Genetically Engineered Aquatic Organisms


Genetically modified organisms (GMO’s) may be defined for various purposes. The NAA defines GMO’s as organisms that have been genetically modified by integration of foreign DNA into their genomes using various gene transfer technologies including microinjection, electroporation, transposon integration, or viral infection. Any natural sexual reproduction of organisms causes genetic modification of organisms but these are not ordinarily regarded as a GMO. Natural mating and/or natural recombination does not create a GMO. Selective breeding, hybridization and polyploidy are natural processes and would not be considered a GMO. For the purposes of NAA, a GMO will be defined as those organisms that have had their normal genetic makeup altered by molecular methods of selective gene isolation, characterization, and modification.

Genetically engineered or modified (GMO) aquatic organisms could significantly increase production efficiencies and reduce the environmental impacts of aquaculture with proper containment procedures. Faster growing animals could ultimately increase harvestable fish supplies for human consumption and reduce the use of water, a limited natural resource. This increased production could occur while decreasing the amount of feed fed per fish for each pound of gain. Thus, feed conversion efficiencies could potentially be improved. This would reduce dependence on natural fish meal supplies which might reduce exploitation of wild fish stocks. Other attributes of the fish such as immune system function could also be improved. The consumer might also directly benefit from such modifications by enhancing the nutritional and health benefits of aquatic organisms, increasing carcass yield and other desirable market traits, all with lower costs to the consumer.
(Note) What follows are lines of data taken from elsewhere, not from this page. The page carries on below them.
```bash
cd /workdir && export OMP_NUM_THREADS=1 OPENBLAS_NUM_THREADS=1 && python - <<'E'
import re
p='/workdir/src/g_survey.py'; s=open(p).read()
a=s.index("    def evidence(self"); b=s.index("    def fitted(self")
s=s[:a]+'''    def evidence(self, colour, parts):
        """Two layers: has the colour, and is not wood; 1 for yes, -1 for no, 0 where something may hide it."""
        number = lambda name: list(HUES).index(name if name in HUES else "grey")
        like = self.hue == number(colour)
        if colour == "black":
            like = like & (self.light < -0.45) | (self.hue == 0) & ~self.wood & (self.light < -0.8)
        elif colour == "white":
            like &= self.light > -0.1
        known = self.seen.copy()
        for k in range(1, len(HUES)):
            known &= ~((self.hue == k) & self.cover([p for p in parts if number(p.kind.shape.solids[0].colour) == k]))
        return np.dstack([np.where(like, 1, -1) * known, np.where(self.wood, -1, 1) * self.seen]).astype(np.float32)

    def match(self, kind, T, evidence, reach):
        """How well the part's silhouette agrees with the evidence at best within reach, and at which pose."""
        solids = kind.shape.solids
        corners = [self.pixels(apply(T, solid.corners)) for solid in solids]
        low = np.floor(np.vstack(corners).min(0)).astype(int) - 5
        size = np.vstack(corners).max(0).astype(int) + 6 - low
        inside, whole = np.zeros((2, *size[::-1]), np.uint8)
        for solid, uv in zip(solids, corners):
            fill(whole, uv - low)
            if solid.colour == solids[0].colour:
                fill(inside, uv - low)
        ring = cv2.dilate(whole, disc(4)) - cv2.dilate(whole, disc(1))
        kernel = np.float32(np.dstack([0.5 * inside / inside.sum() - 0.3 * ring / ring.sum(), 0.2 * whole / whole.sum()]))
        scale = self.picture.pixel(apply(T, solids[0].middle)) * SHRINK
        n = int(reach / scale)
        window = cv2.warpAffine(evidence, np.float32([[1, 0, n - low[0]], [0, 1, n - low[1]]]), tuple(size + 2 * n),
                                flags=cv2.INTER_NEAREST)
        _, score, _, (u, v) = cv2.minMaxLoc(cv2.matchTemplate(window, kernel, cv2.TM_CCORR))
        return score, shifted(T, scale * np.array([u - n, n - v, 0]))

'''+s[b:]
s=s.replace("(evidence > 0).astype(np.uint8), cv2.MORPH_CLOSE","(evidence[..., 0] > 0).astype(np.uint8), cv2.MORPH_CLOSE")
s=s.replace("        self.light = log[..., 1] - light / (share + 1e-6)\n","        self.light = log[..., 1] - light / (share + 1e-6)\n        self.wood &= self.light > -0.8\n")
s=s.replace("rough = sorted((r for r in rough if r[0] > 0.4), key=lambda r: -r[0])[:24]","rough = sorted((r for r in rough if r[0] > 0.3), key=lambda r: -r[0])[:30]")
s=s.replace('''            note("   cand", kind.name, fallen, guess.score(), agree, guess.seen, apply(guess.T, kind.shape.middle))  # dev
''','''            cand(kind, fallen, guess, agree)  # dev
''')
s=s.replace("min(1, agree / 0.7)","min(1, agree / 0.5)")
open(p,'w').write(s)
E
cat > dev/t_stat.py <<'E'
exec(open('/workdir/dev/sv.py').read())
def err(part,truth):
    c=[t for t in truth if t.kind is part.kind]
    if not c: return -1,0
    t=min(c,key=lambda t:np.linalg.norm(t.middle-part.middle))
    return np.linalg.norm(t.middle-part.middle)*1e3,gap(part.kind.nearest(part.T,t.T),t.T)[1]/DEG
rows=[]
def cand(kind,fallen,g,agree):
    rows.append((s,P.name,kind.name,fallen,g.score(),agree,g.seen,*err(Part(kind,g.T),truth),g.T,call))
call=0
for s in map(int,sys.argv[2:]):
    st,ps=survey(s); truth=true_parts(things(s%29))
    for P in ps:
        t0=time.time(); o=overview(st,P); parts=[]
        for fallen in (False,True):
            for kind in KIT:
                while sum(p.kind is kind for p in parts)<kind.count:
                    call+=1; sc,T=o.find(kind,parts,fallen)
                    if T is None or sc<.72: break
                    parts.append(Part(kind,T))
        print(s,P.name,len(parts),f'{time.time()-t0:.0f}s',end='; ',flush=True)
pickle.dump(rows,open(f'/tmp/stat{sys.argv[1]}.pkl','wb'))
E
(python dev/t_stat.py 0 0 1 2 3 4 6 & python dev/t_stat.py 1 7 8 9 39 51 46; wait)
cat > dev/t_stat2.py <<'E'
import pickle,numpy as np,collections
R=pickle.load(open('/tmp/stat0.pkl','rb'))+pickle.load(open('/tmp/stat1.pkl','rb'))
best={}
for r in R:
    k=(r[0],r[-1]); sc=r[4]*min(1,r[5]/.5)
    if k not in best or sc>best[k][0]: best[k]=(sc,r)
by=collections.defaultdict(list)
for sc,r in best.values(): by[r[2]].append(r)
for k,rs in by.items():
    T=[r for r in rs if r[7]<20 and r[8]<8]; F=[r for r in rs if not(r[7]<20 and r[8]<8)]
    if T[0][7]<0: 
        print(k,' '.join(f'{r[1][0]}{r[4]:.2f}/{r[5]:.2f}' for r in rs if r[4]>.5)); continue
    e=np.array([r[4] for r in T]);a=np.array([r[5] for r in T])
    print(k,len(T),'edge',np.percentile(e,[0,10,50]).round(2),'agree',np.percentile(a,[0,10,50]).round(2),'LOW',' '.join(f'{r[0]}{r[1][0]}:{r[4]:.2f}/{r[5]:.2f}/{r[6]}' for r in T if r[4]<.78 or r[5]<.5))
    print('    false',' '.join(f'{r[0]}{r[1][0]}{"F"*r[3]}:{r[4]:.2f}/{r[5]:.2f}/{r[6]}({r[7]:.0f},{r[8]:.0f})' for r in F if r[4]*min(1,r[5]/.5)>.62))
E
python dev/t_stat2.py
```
Commercialization of genetically engineered aquatic organisms is also highly controversial. Various interests groups propose that genetically engineered aquatic organisms are a threat to the environment, a threat to various endangered species and a threat to human health following consumption. However, there is little scientific data to conclude genetically engineered organisms are harmful to the environment or to human health. Conversely, there is little scientific data to prove genetically engineered aquatic organisms are safe for the environment or human health. There is little scientific data with which to conduct environmental risk analysis making an informed decision difficult.



  1. Encourages a thorough scientifically based investigation into human food safety of genetically engineered aquatic organisms.
  2. Encourages a thorough scientifically based investigation into the environmental safety of genetically engineered aquatic organisms.
  3. Encourages sound, scientifically based risk analysis by the federal regulatory community.
  4. Encourages various continued and vigorous scientific investigations into ways to improve aquatic organism production efficiencies and product quality for consumer’s benefit including the use of genetically engineered aquatic organisms.